Held (reversing judgment of Maclean J., President of the Exchequer Court of Canada, [1939] Ex. C.R. 35): The assessment should be set aside. The payments sought to be taxed did not fall within the definition of “income” in s. 3 of said Act, reading that section as a whole and on particular examination of clause (b) therein.

APPEAL from the judgment of Maclean J., President of the Exchequer Court of Canada[1], dismissing an appeal from the decision of the Minister of National Revenue affirming the assessment of appellant for income tax under the Income War Tax Act, R.S.C., 1927, c. 97, in respect of the sum of $8,400 received in monthly instalments of $700 each during the year 1934 under a certain policy of insurance.

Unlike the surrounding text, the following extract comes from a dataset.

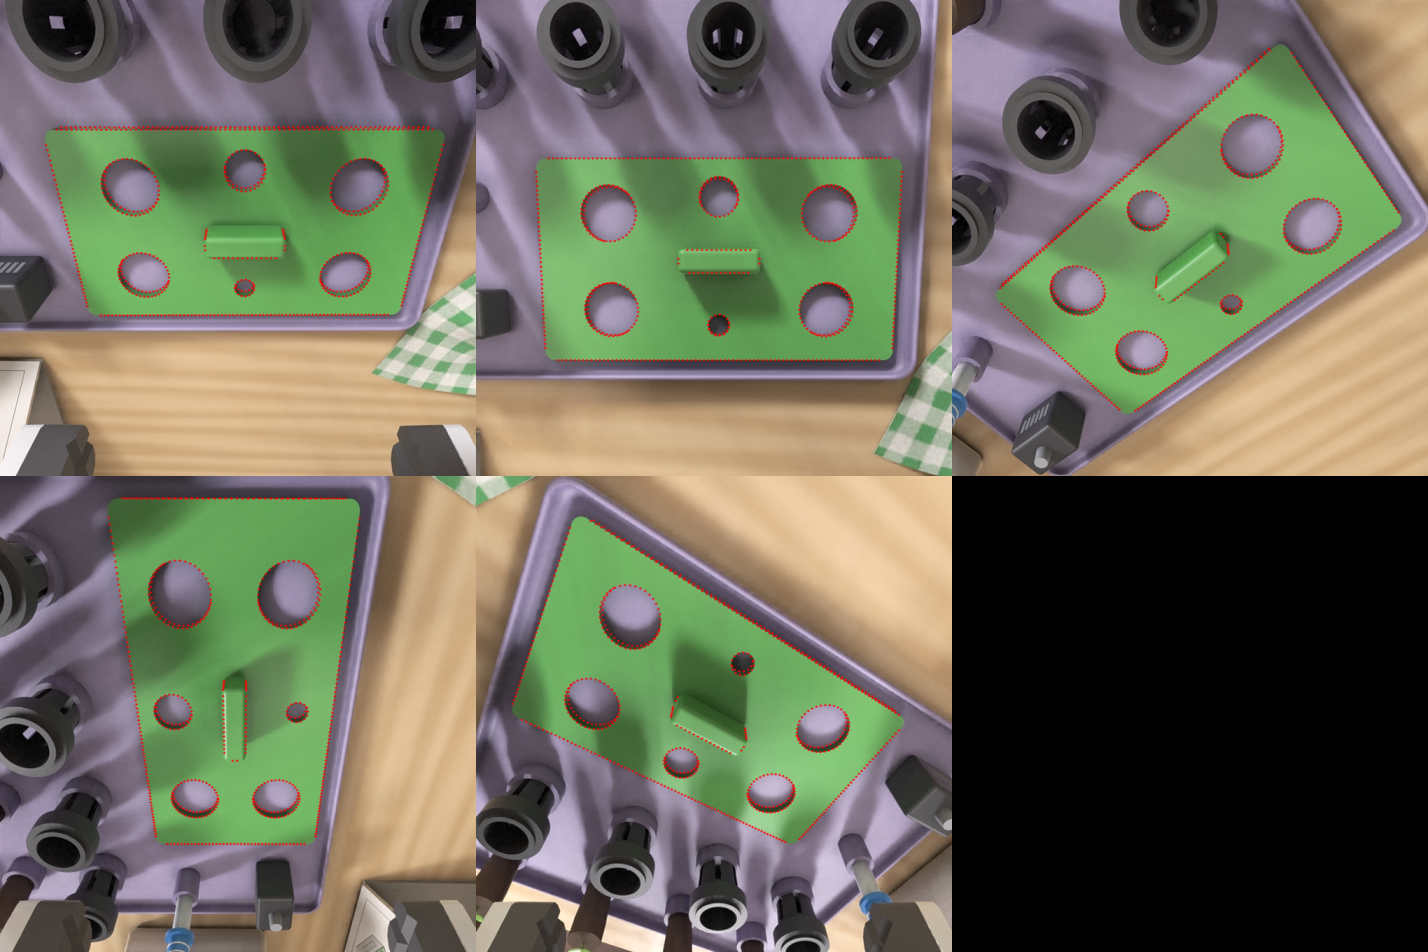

The policy was applied for by appellant and was issued by the Sun Life Assurance Company of Canada and was dated October 26, 1927. By it the Company agreed that on the death of appellant’s husband (therein called the assured) it would pay to appellant (therein called the owner and therein called the beneficiary) the sum of $700 and a like monthly instalment in each succeeding month until 120 monthly instalments in all should have been paid; that should appellant still survive after the payment of the 120 monthly instalments it would continue to pay to her the sum of $700 monthly so long as she survived thereafter. It was agreed that when the first instalment under the policy became due the person or persons legally entitled to receive said first instalment should have the option of commuting all instalments into a single cash payment of $71,400 (“provided always that this option cannot be exercised by the beneficiary or payee unless the owner shall have filed with the Company a written request to that effect, or shall have so expressed his desire by will”).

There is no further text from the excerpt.